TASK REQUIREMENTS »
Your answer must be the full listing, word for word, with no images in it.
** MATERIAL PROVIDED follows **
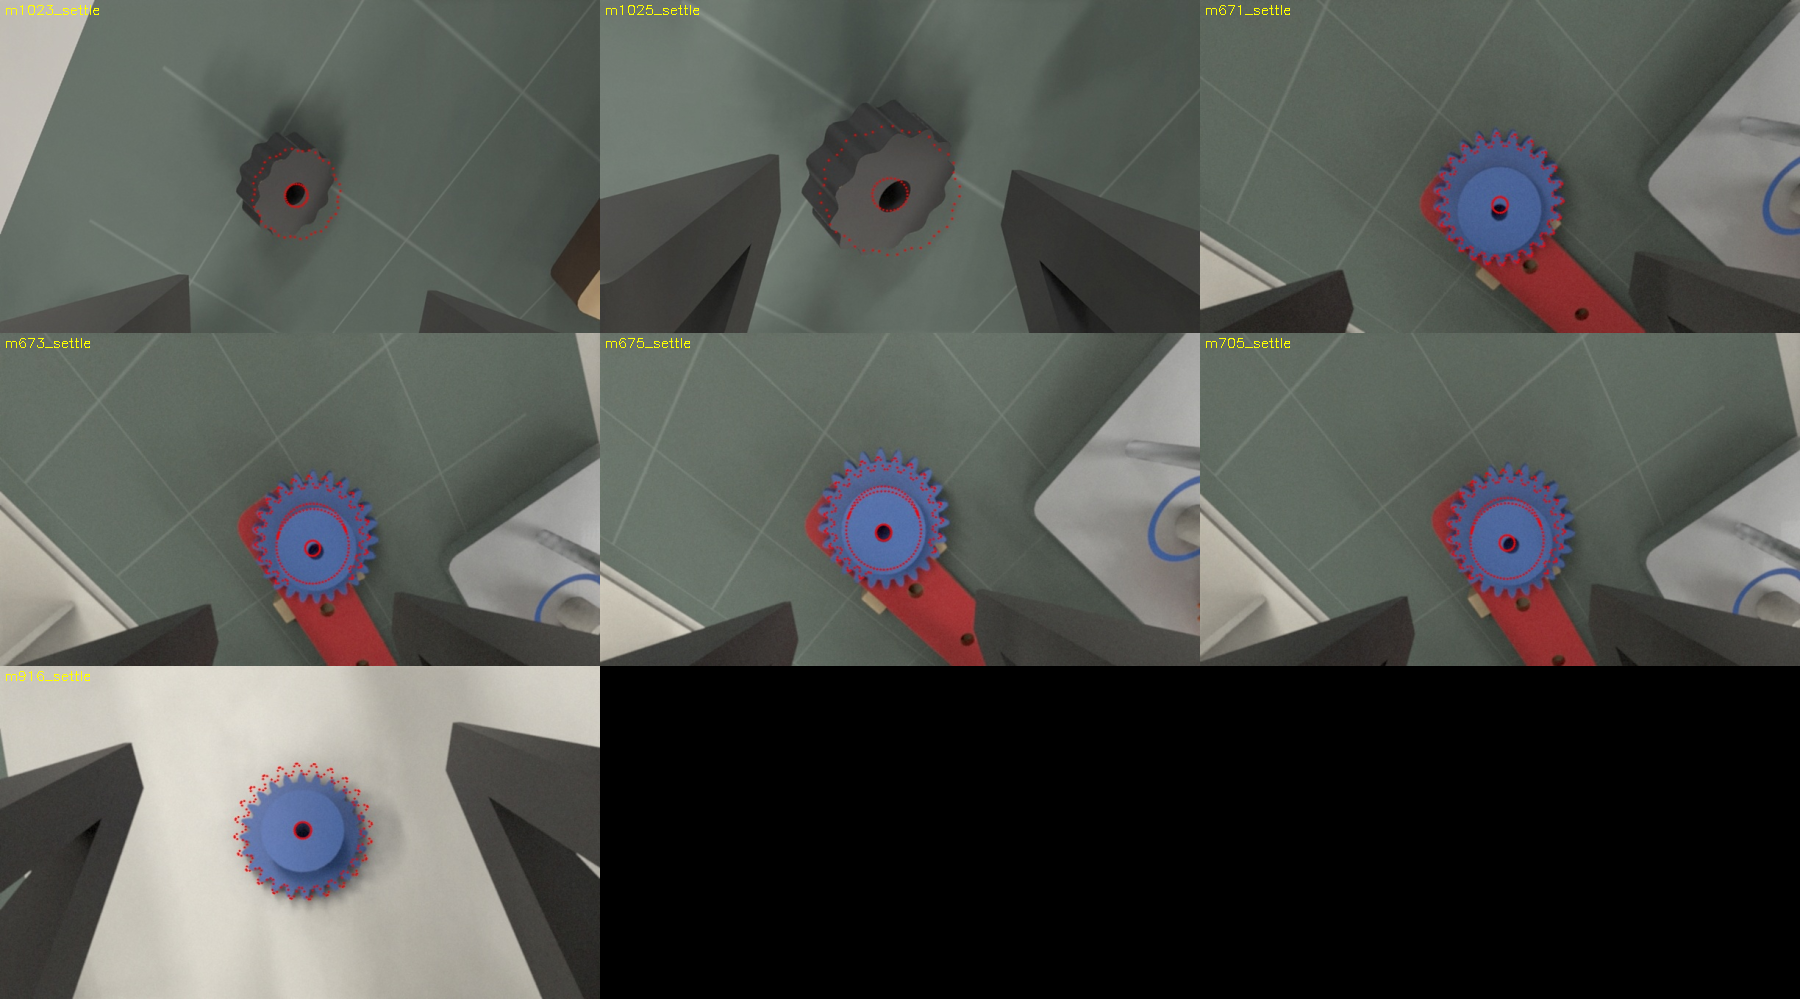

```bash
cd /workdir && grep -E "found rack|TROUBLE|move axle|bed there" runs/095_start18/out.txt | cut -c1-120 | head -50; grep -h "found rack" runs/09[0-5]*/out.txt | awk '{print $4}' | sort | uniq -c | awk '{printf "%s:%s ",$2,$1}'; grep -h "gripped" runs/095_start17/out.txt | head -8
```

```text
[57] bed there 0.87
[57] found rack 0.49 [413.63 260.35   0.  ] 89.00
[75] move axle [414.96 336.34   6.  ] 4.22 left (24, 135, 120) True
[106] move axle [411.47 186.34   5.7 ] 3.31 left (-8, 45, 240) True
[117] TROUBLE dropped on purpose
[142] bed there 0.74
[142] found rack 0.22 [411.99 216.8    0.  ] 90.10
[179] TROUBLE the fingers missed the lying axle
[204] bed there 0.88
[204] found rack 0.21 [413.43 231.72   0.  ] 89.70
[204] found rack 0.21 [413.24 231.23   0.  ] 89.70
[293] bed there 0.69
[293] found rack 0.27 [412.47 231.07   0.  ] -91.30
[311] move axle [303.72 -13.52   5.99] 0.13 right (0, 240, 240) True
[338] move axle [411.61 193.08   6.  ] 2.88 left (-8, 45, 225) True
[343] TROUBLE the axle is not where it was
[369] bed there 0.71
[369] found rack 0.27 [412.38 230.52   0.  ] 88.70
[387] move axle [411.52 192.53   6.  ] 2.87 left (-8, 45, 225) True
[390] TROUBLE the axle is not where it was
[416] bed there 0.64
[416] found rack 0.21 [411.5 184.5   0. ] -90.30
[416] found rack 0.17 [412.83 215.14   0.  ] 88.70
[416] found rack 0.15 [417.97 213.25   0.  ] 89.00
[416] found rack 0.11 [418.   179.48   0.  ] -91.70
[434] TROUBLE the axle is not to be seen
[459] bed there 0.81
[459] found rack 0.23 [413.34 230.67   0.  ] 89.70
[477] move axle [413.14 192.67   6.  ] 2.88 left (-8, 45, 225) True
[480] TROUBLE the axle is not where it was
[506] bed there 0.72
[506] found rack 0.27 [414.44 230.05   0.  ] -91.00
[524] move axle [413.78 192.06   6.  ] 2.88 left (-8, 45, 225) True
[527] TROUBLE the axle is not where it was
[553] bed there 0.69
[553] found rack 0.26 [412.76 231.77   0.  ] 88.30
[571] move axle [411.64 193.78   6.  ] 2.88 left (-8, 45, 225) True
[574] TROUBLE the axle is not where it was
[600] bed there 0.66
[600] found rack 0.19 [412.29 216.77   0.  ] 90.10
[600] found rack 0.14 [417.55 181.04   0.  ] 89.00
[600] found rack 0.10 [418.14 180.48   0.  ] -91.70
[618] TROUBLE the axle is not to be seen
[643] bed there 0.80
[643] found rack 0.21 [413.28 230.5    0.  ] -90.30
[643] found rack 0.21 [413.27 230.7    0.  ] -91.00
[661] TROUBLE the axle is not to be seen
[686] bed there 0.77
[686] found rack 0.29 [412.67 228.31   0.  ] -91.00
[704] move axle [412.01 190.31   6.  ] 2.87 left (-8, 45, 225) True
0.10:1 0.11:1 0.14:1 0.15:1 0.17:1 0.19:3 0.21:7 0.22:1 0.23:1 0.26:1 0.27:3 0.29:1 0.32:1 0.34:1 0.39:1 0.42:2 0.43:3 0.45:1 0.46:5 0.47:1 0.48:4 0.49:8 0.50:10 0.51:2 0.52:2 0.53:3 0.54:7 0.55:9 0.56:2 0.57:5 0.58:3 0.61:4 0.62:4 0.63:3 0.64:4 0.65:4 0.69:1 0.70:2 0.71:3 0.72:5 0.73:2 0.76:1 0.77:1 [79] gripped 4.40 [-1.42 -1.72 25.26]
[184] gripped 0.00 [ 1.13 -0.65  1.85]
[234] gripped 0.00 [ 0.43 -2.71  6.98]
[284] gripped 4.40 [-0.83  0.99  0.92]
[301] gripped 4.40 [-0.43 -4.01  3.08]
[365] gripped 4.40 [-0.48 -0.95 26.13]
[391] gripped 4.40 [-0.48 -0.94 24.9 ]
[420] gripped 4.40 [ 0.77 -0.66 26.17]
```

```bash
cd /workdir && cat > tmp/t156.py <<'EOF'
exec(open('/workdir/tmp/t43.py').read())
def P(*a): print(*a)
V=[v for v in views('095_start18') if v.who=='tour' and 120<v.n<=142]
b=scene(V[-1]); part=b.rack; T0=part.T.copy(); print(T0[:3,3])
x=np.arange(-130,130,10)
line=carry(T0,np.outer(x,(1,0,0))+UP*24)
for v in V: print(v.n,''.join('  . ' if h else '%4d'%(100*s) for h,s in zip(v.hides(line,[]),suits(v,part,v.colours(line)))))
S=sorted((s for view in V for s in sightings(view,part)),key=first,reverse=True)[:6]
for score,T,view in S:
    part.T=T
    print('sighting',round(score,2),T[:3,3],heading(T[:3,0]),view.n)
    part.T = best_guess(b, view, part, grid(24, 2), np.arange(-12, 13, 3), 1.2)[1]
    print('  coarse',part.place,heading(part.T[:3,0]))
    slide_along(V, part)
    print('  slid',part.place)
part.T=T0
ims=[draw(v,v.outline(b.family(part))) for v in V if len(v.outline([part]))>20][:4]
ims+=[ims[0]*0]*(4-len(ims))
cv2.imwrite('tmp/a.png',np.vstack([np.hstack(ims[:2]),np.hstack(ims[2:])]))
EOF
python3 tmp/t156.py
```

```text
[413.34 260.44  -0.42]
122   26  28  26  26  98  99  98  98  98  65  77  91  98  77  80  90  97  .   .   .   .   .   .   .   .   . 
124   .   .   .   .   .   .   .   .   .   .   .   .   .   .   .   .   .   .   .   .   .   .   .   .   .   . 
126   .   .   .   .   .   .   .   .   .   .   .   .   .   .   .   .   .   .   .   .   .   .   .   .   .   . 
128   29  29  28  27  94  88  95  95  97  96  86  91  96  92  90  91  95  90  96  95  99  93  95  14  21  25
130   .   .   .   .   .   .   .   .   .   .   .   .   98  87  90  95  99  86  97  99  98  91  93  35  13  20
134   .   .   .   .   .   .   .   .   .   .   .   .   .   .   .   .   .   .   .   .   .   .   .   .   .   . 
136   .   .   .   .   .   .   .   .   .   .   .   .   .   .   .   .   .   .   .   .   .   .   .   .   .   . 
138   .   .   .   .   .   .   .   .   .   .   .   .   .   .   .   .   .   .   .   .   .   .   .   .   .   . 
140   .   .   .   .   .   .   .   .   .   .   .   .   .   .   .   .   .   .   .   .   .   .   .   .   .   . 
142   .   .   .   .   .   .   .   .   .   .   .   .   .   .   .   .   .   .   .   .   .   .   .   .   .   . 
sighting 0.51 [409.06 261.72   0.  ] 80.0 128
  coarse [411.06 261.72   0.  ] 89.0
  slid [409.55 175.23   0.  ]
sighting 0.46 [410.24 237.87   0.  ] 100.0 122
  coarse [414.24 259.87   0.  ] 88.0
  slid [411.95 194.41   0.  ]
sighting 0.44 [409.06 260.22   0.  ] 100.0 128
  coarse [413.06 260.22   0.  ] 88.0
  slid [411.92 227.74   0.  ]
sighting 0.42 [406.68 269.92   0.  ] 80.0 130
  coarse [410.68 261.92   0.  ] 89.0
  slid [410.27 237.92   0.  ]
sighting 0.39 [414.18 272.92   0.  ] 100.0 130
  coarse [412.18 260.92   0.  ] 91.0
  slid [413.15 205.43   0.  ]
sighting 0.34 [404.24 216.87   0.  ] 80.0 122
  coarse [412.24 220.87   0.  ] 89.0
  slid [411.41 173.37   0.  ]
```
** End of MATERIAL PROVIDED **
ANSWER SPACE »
```bash
cd /workdir && grep -E "found rack|TROUBLE|move axle|bed there" runs/095_start18/out.txt | cut -c1-120 | head -50; grep -h "found rack" runs/09[0-5]*/out.txt | awk '{print $4}' | sort | uniq -c | awk '{printf "%s:%s ",$2,$1}'; grep -h "gripped" runs/095_start17/out.txt | head -8
```

```text
[57] bed there 0.87
[57] found rack 0.49 [413.63 260.35   0.  ] 89.00
[75] move axle [414.96 336.34   6.  ] 4.22 left (24, 135, 120) True
[106] move axle [411.47 186.34   5.7 ] 3.31 left (-8, 45, 240) True
[117] TROUBLE dropped on purpose
[142] bed there 0.74
[142] found rack 0.22 [411.99 216.8    0.  ] 90.10
[179] TROUBLE the fingers missed the lying axle
[204] bed there 0.88
[204] found rack 0.21 [413.43 231.72   0.  ] 89.70
[204] found rack 0.21 [413.24 231.23   0.  ] 89.70
[293] bed there 0.69
[293] found rack 0.27 [412.47 231.07   0.  ] -91.30
[311] move axle [303.72 -13.52   5.99] 0.13 right (0, 240, 240) True
[338] move axle [411.61 193.08   6.  ] 2.88 left (-8, 45, 225) True
[343] TROUBLE the axle is not where it was
[369] bed there 0.71
[369] found rack 0.27 [412.38 230.52   0.  ] 88.70
[387] move axle [411.52 192.53   6.  ] 2.87 left (-8, 45, 225) True
[390] TROUBLE the axle is not where it was
[416] bed there 0.64
[416] found rack 0.21 [411.5 184.5   0. ] -90.30
[416] found rack 0.17 [412.83 215.14   0.  ] 88.70
[416] found rack 0.15 [417.97 213.25   0.  ] 89.00
[416] found rack 0.11 [418.   179.48   0.  ] -91.70
[434] TROUBLE the axle is not to be seen
[459] bed there 0.81
[459] found rack 0.23 [413.34 230.67   0.  ] 89.70
[477] move axle [413.14 192.67   6.  ] 2.88 left (-8, 45, 225) True
[480] TROUBLE the axle is not where it was
[506] bed there 0.72
[506] found rack 0.27 [414.44 230.05   0.  ] -91.00
[524] move axle [413.78 192.06   6.  ] 2.88 left (-8, 45, 225) True
[527] TROUBLE the axle is not where it was
[553] bed there 0.69
[553] found rack 0.26 [412.76 231.77   0.  ] 88.30
[571] move axle [411.64 193.78   6.  ] 2.88 left (-8, 45, 225) True
[574] TROUBLE the axle is not where it was
[600] bed there 0.66
[600] found rack 0.19 [412.29 216.77   0.  ] 90.10
[600] found rack 0.14 [417.55 181.04   0.  ] 89.00
[600] found rack 0.10 [418.14 180.48   0.  ] -91.70
[618] TROUBLE the axle is not to be seen
[643] bed there 0.80
[643] found rack 0.21 [413.28 230.5    0.  ] -90.30
[643] found rack 0.21 [413.27 230.7    0.  ] -91.00
[661] TROUBLE the axle is not to be seen
[686] bed there 0.77
[686] found rack 0.29 [412.67 228.31   0.  ] -91.00
[704] move axle [412.01 190.31   6.  ] 2.87 left (-8, 45, 225) True
0.10:1 0.11:1 0.14:1 0.15:1 0.17:1 0.19:3 0.21:7 0.22:1 0.23:1 0.26:1 0.27:3 0.29:1 0.32:1 0.34:1 0.39:1 0.42:2 0.43:3 0.45:1 0.46:5 0.47:1 0.48:4 0.49:8 0.50:10 0.51:2 0.52:2 0.53:3 0.54:7 0.55:9 0.56:2 0.57:5 0.58:3 0.61:4 0.62:4 0.63:3 0.64:4 0.65:4 0.69:1 0.70:2 0.71:3 0.72:5 0.73:2 0.76:1 0.77:1 [79] gripped 4.40 [-1.42 -1.72 25.26]
[184] gripped 0.00 [ 1.13 -0.65  1.85]
[234] gripped 0.00 [ 0.43 -2.71  6.98]
[284] gripped 4.40 [-0.83  0.99  0.92]
[301] gripped 4.40 [-0.43 -4.01  3.08]
[365] gripped 4.40 [-0.48 -0.95 26.13]
[391] gripped 4.40 [-0.48 -0.94 24.9 ]
[420] gripped 4.40 [ 0.77 -0.66 26.17]
```

```bash
cd /workdir && cat > tmp/t156.py <<'EOF'
exec(open('/workdir/tmp/t43.py').read())
def P(*a): print(*a)
V=[v for v in views('095_start18') if v.who=='tour' and 120<v.n<=142]
b=scene(V[-1]); part=b.rack; T0=part.T.copy(); print(T0[:3,3])
x=np.arange(-130,130,10)
line=carry(T0,np.outer(x,(1,0,0))+UP*24)
for v in V: print(v.n,''.join('  . ' if h else '%4d'%(100*s) for h,s in zip(v.hides(line,[]),suits(v,part,v.colours(line)))))
S=sorted((s for view in V for s in sightings(view,part)),key=first,reverse=True)[:6]
for score,T,view in S:
    part.T=T
    print('sighting',round(score,2),T[:3,3],heading(T[:3,0]),view.n)
    part.T = best_guess(b, view, part, grid(24, 2), np.arange(-12, 13, 3), 1.2)[1]
    print('  coarse',part.place,heading(part.T[:3,0]))
    slide_along(V, part)
    print('  slid',part.place)
part.T=T0
ims=[draw(v,v.outline(b.family(part))) for v in V if len(v.outline([part]))>20][:4]
ims+=[ims[0]*0]*(4-len(ims))
cv2.imwrite('tmp/a.png',np.vstack([np.hstack(ims[:2]),np.hstack(ims[2:])]))
EOF
python3 tmp/t156.py
```

```text
[413.34 260.44  -0.42]
122   26  28  26  26  98  99  98  98  98  65  77  91  98  77  80  90  97  .   .   .   .   .   .   .   .   . 
124   .   .   .   .   .   .   .   .   .   .   .   .   .   .   .   .   .   .   .   .   .   .   .   .   .   . 
126   .   .   .   .   .   .   .   .   .   .   .   .   .   .   .   .   .   .   .   .   .   .   .   .   .   . 
128   29  29  28  27  94  88  95  95  97  96  86  91  96  92  90  91  95  90  96  95  99  93  95  14  21  25
130   .   .   .   .   .   .   .   .   .   .   .   .   98  87  90  95  99  86  97  99  98  91  93  35  13  20
134   .   .   .   .   .   .   .   .   .   .   .   .   .   .   .   .   .   .   .   .   .   .   .   .   .   . 
136   .   .   .   .   .   .   .   .   .   .   .   .   .   .   .   .   .   .   .   .   .   .   .   .   .   . 
138   .   .   .   .   .   .   .   .   .   .   .   .   .   .   .   .   .   .   .   .   .   .   .   .   .   . 
140   .   .   .   .   .   .   .   .   .   .   .   .   .   .   .   .   .   .   .   .   .   .   .   .   .   . 
142   .   .   .   .   .   .   .   .   .   .   .   .   .   .   .   .   .   .   .   .   .   .   .   .   .   . 
sighting 0.51 [409.06 261.72   0.  ] 80.0 128
  coarse [411.06 261.72   0.  ] 89.0
  slid [409.55 175.23   0.  ]
sighting 0.46 [410.24 237.87   0.  ] 100.0 122
  coarse [414.24 259.87   0.  ] 88.0
  slid [411.95 194.41   0.  ]
sighting 0.44 [409.06 260.22   0.  ] 100.0 128
  coarse [413.06 260.22   0.  ] 88.0
  slid [411.92 227.74   0.  ]
sighting 0.42 [406.68 269.92   0.  ] 80.0 130
  coarse [410.68 261.92   0.  ] 89.0
  slid [410.27 237.92   0.  ]
sighting 0.39 [414.18 272.92   0.  ] 100.0 130
  coarse [412.18 260.92   0.  ] 91.0
  slid [413.15 205.43   0.  ]
sighting 0.34 [404.24 216.87   0.  ] 80.0 122
  coarse [412.24 220.87   0.  ] 89.0
  slid [411.41 173.37   0.  ]
```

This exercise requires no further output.